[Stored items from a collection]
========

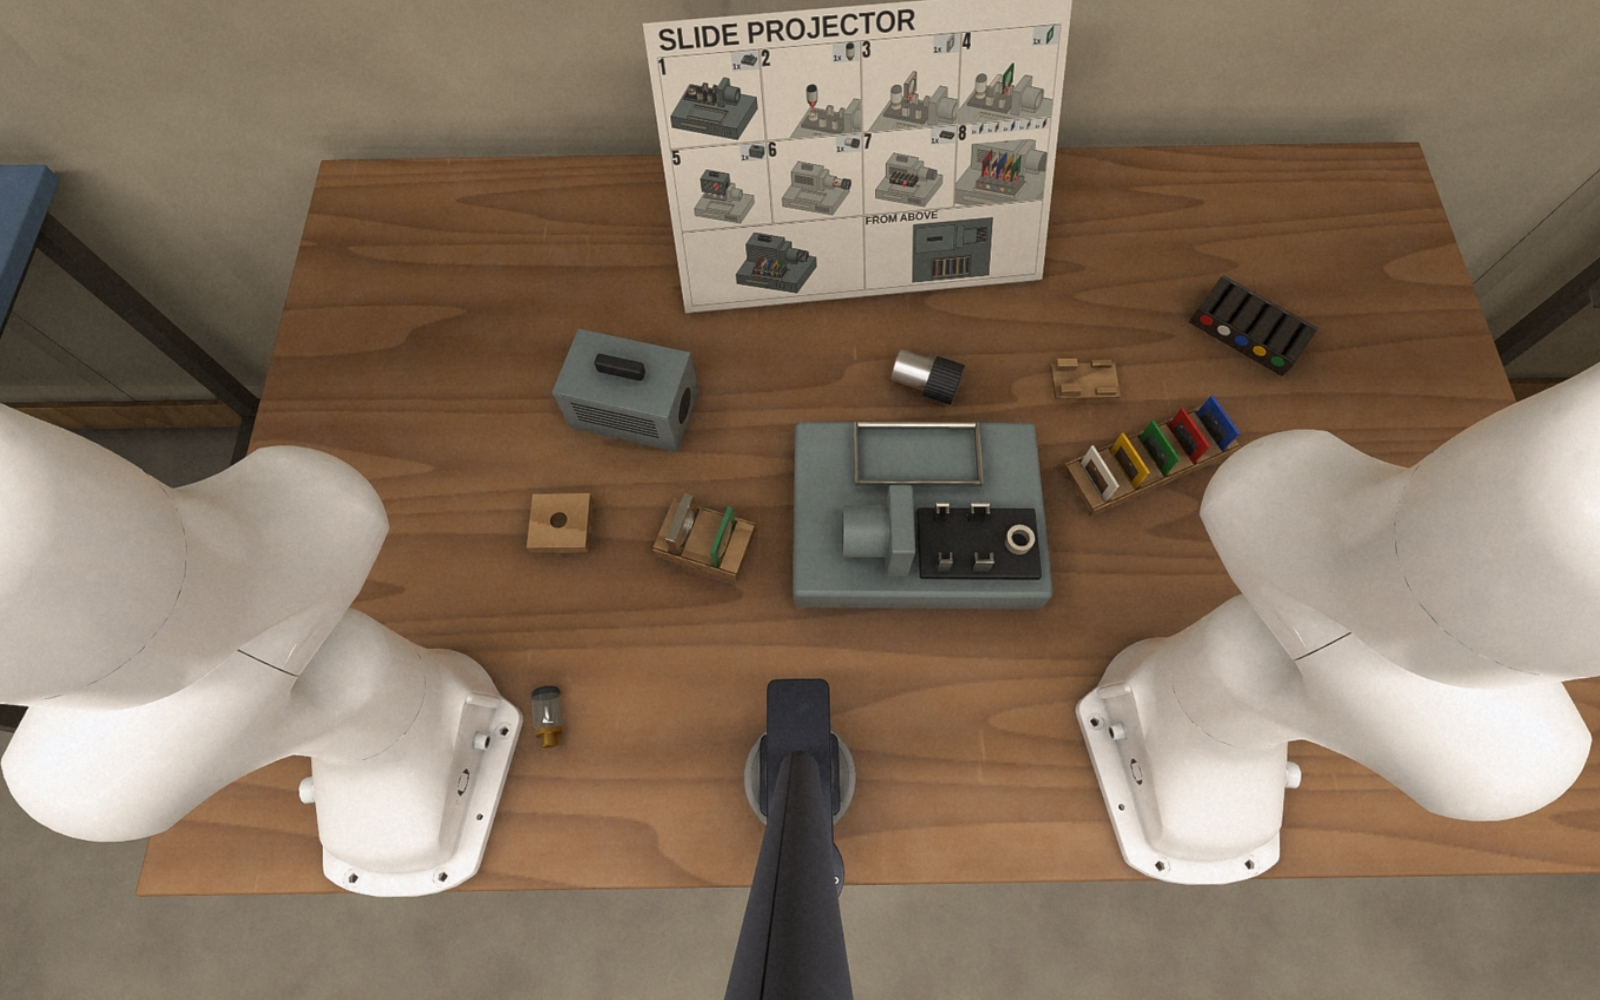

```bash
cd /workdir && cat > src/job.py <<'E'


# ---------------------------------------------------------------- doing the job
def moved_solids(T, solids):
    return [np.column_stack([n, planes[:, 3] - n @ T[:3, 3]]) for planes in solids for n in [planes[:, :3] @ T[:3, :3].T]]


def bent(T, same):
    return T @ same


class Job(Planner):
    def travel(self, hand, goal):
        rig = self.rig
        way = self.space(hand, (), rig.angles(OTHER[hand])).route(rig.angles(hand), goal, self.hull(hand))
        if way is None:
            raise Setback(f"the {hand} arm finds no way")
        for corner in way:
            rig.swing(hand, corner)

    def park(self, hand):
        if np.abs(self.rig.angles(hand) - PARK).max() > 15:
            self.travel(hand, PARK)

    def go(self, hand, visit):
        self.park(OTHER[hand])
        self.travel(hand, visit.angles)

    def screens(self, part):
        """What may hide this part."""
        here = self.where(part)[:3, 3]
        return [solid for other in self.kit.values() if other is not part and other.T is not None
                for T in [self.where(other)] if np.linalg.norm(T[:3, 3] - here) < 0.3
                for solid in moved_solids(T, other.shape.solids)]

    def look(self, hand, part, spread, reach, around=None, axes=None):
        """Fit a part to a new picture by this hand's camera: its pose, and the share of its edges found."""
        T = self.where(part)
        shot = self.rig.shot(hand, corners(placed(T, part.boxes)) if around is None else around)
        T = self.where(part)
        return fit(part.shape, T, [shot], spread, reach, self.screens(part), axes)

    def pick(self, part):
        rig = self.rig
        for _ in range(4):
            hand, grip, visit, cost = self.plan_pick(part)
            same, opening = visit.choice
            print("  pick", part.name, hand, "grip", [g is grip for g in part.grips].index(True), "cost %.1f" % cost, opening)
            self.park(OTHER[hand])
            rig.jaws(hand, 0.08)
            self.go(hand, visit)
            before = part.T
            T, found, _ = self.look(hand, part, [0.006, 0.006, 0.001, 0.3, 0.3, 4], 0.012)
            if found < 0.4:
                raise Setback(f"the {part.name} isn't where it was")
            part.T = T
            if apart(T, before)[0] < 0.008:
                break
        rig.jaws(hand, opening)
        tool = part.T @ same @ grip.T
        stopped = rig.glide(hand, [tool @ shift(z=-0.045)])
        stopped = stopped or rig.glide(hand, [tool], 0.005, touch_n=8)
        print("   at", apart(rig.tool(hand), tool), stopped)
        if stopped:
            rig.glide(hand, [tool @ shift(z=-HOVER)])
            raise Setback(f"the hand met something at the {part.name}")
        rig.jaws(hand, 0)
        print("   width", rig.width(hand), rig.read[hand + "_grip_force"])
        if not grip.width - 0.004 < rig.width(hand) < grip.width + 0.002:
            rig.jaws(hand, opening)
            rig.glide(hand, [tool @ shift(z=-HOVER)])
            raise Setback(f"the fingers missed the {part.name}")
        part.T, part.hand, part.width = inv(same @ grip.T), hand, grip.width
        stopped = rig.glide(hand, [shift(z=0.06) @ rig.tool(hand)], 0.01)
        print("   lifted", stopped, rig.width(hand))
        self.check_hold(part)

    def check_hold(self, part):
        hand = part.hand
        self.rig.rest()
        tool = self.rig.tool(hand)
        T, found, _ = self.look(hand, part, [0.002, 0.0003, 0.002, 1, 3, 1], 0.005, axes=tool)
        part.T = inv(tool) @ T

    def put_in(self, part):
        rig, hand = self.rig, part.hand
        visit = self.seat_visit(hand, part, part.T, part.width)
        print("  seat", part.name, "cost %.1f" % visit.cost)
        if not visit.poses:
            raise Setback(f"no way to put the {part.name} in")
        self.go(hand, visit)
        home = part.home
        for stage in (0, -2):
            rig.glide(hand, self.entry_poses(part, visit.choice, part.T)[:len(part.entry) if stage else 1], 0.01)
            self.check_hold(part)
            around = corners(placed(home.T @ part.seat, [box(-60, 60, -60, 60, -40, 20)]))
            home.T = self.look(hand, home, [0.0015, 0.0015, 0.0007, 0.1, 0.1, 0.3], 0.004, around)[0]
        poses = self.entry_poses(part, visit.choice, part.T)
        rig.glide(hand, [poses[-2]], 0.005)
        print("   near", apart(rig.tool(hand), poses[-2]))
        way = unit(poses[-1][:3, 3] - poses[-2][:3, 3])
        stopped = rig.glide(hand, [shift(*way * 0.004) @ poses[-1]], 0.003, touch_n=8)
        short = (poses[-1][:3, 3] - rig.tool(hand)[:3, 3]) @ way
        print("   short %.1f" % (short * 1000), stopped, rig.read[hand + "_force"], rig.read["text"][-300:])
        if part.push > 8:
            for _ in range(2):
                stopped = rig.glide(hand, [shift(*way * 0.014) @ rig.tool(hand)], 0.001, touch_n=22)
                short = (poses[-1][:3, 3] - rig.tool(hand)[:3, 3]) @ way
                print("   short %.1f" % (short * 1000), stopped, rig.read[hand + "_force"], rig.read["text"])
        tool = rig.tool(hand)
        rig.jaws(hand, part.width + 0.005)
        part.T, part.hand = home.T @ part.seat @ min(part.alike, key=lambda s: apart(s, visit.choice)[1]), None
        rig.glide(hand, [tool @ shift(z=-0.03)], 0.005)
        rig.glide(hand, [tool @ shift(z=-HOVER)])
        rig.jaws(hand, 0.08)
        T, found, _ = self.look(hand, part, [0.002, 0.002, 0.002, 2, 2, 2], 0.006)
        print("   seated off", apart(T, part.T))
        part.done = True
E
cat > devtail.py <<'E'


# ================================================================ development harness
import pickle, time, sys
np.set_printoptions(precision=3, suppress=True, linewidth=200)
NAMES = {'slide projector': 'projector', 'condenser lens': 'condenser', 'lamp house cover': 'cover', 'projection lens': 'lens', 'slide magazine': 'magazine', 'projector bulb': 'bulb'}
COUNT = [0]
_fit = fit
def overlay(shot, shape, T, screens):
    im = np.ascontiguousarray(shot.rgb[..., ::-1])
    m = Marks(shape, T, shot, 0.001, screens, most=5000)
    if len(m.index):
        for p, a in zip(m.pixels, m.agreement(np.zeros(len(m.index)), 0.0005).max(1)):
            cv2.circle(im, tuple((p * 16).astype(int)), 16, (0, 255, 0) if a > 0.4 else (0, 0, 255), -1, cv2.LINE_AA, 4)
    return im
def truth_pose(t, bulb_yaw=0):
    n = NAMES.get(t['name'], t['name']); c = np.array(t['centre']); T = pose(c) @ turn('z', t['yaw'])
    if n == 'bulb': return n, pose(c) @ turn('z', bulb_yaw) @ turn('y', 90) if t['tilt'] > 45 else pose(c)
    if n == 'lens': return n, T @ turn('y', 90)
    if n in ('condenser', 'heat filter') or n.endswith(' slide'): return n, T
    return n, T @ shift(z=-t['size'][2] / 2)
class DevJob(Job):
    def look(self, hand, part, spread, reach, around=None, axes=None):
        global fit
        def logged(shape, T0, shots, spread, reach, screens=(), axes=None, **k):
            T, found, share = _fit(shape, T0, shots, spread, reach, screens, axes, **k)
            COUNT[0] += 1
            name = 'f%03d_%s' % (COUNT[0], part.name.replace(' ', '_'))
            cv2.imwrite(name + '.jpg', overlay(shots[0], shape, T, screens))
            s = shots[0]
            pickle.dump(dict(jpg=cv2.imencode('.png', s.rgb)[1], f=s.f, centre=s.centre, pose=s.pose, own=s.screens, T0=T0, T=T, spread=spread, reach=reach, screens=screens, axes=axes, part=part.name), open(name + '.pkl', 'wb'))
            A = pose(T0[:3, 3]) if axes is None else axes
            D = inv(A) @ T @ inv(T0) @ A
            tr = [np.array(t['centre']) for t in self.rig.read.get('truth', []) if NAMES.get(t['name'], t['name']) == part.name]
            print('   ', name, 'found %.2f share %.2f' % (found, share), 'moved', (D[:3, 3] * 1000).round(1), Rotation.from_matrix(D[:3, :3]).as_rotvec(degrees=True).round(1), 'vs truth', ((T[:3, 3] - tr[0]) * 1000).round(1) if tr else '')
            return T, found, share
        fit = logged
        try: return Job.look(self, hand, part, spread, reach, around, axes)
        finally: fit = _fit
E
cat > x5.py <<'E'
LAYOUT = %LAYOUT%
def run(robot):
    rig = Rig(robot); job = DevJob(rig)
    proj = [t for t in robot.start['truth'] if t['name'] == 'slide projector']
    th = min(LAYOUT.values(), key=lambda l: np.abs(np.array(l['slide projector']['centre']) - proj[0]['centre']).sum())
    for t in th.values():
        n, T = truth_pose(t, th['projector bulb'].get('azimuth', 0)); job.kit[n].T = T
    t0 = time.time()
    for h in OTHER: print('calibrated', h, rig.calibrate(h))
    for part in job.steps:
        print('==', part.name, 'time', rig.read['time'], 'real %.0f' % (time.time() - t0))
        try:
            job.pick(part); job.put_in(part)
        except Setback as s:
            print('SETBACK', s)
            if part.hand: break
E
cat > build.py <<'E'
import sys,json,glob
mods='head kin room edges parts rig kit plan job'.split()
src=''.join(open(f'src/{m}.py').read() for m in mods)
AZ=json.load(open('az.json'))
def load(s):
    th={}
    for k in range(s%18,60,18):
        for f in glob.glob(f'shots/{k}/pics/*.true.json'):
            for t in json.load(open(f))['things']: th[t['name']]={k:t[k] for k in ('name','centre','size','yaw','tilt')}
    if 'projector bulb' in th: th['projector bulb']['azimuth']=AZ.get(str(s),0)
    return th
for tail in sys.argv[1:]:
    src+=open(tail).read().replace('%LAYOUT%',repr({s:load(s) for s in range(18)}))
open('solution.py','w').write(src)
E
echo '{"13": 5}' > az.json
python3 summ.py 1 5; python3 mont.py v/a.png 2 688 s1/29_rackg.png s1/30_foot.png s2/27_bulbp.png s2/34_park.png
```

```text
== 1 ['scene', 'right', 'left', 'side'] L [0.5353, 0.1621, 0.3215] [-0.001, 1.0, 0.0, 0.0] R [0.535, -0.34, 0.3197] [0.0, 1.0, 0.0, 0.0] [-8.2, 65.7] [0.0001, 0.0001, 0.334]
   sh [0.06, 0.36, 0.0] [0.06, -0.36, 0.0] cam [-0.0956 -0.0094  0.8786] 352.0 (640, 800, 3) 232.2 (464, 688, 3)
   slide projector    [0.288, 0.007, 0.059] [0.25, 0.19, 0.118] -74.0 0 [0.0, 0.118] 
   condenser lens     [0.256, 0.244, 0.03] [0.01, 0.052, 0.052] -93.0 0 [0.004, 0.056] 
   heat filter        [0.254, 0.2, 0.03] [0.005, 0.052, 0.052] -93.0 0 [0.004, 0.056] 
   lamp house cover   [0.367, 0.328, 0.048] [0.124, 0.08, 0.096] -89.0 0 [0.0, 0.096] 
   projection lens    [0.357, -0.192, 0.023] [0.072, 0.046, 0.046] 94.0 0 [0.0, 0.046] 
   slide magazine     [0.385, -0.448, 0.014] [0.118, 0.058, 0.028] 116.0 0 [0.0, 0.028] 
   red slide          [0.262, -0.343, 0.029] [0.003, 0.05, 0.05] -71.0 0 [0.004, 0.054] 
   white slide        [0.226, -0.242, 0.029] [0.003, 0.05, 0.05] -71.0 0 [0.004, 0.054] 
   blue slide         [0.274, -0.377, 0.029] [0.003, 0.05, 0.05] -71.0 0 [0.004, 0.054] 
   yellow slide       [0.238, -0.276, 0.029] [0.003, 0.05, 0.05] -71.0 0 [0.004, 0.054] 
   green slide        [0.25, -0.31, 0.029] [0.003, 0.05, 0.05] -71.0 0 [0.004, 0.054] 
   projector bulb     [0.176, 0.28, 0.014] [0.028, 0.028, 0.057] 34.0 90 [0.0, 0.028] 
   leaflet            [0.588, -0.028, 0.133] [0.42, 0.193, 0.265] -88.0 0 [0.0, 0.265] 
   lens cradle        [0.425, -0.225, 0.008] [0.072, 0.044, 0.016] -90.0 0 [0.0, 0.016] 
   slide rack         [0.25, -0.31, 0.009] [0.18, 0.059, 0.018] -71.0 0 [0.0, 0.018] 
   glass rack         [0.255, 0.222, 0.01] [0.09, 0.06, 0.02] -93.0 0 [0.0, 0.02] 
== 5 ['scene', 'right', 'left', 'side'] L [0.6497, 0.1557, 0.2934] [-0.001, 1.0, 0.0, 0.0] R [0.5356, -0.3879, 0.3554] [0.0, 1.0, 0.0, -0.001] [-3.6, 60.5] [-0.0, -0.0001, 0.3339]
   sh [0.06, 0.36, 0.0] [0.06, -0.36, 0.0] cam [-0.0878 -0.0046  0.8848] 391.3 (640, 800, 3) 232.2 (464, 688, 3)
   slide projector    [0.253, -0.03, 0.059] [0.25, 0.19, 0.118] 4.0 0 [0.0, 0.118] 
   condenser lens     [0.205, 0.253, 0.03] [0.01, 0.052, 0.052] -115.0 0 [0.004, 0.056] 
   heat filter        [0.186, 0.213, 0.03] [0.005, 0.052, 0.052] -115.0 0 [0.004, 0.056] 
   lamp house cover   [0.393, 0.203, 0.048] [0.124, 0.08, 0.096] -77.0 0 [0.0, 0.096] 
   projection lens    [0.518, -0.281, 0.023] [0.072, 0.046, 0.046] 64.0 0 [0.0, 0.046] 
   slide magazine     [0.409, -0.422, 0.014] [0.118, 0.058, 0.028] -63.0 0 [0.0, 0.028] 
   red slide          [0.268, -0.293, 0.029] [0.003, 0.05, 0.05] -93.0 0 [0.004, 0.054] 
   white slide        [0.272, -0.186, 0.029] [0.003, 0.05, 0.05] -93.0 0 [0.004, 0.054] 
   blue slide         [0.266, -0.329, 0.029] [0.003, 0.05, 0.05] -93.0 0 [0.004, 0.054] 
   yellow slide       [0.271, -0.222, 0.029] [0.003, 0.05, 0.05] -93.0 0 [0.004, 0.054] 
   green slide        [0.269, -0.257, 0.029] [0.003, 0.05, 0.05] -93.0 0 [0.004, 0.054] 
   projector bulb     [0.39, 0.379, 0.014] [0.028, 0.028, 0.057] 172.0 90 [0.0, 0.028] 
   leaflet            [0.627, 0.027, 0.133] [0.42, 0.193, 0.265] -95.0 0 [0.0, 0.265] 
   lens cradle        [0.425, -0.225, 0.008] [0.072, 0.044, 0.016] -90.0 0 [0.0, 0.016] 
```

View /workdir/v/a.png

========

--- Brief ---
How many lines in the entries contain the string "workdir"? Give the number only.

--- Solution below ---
2